Ich halte es für falsch, was immer wieder behauptet wird: daß Wissenschaft per se wertneutral und objektiv sei. Das stimmt nicht! Wissenschaft und vor allem Wissenschaftler haben Interessen, und diese Interessen versuchen sie – auf welchen Gebieten auch immer – durch- und umzusetzen. Daran ist von vornherein nichts Verwerfliches, nur sollte man es endlich zur Kenntnis nehmen.

Jeder, der im Wissenschaftsbereich gearbeitet hat – vor allem in jenem Bereich, in dem es um das Sammeln von Daten geht –, weiß, daß die Datensammlung selbst an und für sich noch das Objektivste an der ganzen Sache ist. Man mißt, man analysiert, man hält die Daten fest. Aber dann kommt die wirklich schwierige Phase (Abg. Dr. Leiner: Die Interpretation!), die Interpretation, völlig richtig! Und da gibt es ganz erhebliche Spielräume.

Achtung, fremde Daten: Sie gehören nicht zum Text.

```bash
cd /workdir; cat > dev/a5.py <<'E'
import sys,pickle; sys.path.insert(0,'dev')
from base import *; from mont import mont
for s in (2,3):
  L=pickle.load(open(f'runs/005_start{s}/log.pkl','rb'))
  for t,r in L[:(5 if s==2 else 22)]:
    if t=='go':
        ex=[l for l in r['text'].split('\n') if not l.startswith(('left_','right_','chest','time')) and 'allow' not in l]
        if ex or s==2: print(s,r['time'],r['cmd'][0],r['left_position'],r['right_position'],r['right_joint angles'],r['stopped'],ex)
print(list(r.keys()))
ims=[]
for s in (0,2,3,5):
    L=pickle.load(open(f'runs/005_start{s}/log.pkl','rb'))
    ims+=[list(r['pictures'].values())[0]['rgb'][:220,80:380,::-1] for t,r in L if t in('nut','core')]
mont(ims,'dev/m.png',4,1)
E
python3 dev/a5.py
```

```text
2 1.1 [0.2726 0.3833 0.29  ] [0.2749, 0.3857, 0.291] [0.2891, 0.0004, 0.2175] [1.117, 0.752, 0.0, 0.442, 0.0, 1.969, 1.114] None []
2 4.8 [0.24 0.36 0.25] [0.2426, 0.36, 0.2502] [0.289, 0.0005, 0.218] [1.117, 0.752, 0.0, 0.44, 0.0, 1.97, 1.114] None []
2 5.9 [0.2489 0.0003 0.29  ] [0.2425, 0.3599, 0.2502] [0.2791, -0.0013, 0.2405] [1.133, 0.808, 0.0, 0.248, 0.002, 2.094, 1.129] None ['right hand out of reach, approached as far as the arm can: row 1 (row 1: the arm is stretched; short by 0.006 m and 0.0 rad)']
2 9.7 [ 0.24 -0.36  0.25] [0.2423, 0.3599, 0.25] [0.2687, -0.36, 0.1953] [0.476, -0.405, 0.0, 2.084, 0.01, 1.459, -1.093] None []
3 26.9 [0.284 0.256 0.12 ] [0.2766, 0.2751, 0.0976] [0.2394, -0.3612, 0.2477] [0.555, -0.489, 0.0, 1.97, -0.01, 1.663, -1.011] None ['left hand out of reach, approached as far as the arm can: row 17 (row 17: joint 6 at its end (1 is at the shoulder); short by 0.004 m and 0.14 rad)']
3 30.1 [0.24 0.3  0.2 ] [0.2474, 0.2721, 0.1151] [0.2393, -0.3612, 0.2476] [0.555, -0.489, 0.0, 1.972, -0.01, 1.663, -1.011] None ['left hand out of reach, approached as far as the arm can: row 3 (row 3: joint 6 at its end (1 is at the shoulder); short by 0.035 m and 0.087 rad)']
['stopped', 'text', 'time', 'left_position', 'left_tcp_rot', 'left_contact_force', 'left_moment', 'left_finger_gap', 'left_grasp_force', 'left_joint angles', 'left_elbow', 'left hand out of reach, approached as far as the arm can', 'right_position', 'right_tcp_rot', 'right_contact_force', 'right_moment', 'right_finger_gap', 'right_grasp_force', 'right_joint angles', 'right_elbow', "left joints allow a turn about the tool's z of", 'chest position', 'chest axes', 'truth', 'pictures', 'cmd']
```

Der Fall Pusztai, der vor wenigen Wochen in Großbritannien, aber auch darüber hinaus enorm hohe Wellen geschlagen hat, hat das hervorragend aufgezeigt. Dr. Pusztai ist immer ein überzeugter Gentechnikbefürworter gewesen. Er ist jetzt 68 Jahre alt und hat eine lange wissenschaftliche Laufbahn hinter sich. Er war, wie gesagt, immer ein Gentechnikbefürworter. Der Fall, daß er an Ratten transgene Kartoffeln verfüttert hat, denen zuvor ein Schneeglöckchen-Gen eingepflanzt wurde – etwas, Herr Abgeordneter Leiner, was in der Natur nicht wirklich, auch nicht im Lauf von 3000 Jahren, stattfindet –, hat dazu geführt, daß ein Lektin produziert wurde, das in der Folge bei den Ratten, an die es verfüttert wurde, entsprechende Schäden ausgelöst hat, nämlich Schäden am Immunsystem, aber auch – wie in der Folge festgestellt wurde – Schäden am Gehirn und Schäden an den Magenwänden.

Dr. Pusztai hat seine Ergebnisse lange nicht veröffentlicht, weil er versucht hat, zuerst intern auf das Problem aufmerksam zu machen. Ich kann Ihnen sagen, daß ich diese Debatte sehr genau verfolgt habe. Sie wurde vor allem in den kritischen Medien über Wochen breitest diskutiert – ich würde sagen: besser als in Österreich, weil alle Seiten sehr ausgeglichen zur Stellungnahme gebeten wurden. Dr. Pusztai war, glaube ich, am unglücklichsten über das, was er herausgefunden hat. Er hat immer wieder betont, daß er an und für sich die Gentechnik für ein vernünftiges Instrument hielte. Aber er kann auch nichts dafür, daß er in seinen Versuchen diese Krankheitsbilder festgestellt hat.